第10話 狐は美意識が高い

「右近です」

 そう名乗ったのは女房装束を纏った女性。

「左近です」

 そう名乗ったのは狩衣姿の男性。

「よ、よろしく」

 しかし、そっくりな顔と名前に鈴音は困惑だ。用意された懐石料理ばりの美味しい和食を食べつつ困惑。

「この二人は双子でございまして、今回、鈴音様の教育係にと母上様から指名された者たちですよ」

 そんな二人を、狐姿のユキがえっへんと紹介する。まるで我が事のように誇らしげだ。

「ユキ、主はどうして狐のままなのだ?」

 が、ユキの姿が不自然だと左近が顔を顰める。それにユキは仕方ないのですと口を尖らせた。
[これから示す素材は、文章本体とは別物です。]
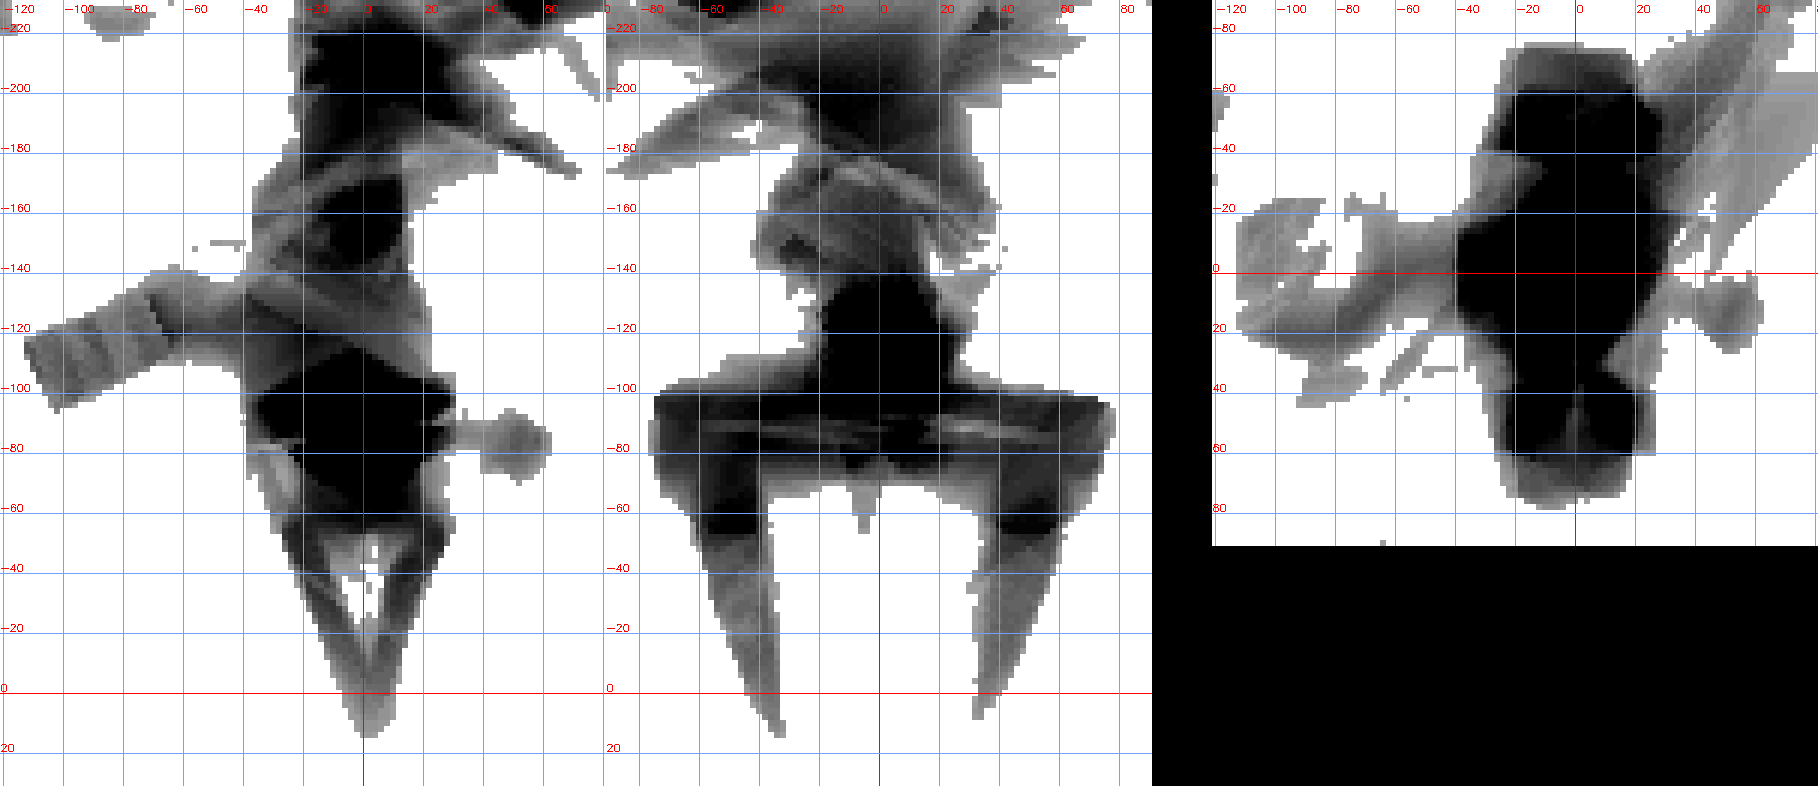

「あ、あの、私がお願いしたの。ユキってその、イケメンで」

 ぼそっと呟いたイケメンという単語だったが、三人には聞き取れてしまったらしい。ユキが困惑してのたうち回り、右近は大笑い。左近は苦り切った顔をしていた。

「ま、まあ、大分慣れてきたから、人間姿でもいいよ。で、でも、近くにいる時は狐の方がいいかなあ」

 鈴音はバレてしまったものは仕方ないと、開き直り半分そう付け加えた。すると、ユキはまだまだ悶えている。

「ああ、この光栄をどう表現すればいいのでしょうか。紅葉様の取り計らいに感謝すべきでしょうか」

「うるせえよ、お仕え狐。鈴音様、こんなバカの見た目に騙されてはいけません。というより、仮にも王になられる方。容姿に惑わされてはなりませぬ」

 左近が見ていられないとばかりに注意。が、その左近だってなかなか顔が整っている。なんなの、冥界って顔面偏差値高い人しかいないわけ。そう聞きたくなる。

「狐は美意識が高いのですよ」

 そんな疑問が顔に出ていたようで、右近が柔らかく微笑んで教えてくれる。なるほど、美形に拘りがあるということか。

「ええ。変化が上手い者ほど、人間から見ても美しい姿になります。まあ、ユキの場合は元々の霊力が高いですからね。見惚れてしまうのも仕方ありませぬ」

 ふふっと笑う右近は妖艶な美女だ。同性の鈴音でさえドキッとしてしまう。

「ええっと、右近さんと左近さんが色々と教えてくれるってこと?」

 お茶を飲んで鈴音は話を戻す。食べながらでいいと言われたが、一人だけ食事中というのはなかなか難しいものだ。とはいえ、食欲が勝っているので口はもぐもぐと動いてしまうが。

「左様でございます。王に必要な礼儀作法、教養、その他は我々が。ですので、現世に戻られなくても大丈夫ですぞ」

 左近が早速、明日の学校行きに苦言を呈してくる。しかし、鈴音の頭にあるのは健星だ。

「学力がないってバレると、あの男に馬鹿にされる気がするのよね。直感だけど、あの人って大学出てる感じがする」

 美形な顔とスーツに拳銃でびっくりさせられたが、全体的に理知的な印象があった。貶し方も何だかこなれているというか。鈴音が指摘すると、流石ですと二人と一匹が頷いた。

「確かに健星は見聞を広げるため、現世でも活動しております。その際に、大学も出ております。確か東大とかいう」

「と、東大!?」

 偏差値トップの大学を出ているだって。鈴音はますます健星のことが嫌いになりそうだった。なんなの、文武両道、眉目秀麗って完璧すぎない。それで冥界生まれの人間。ああっ、あの人が王様ってことに納得しそう。ケンカっ早いところだけ問題なだけで。

「大丈夫です。我らが姫様が負けるはずがありません」

「そうでございますよ。十分に戦えますわ」

「頭脳なんてどうにでもなります」

 二人と一匹が頑張って励ましてくれるが、鈴音は絶対に高校は卒業しなきゃいけなし、大学もいいところに行かなきゃ張り合えないわよと溜め息だった。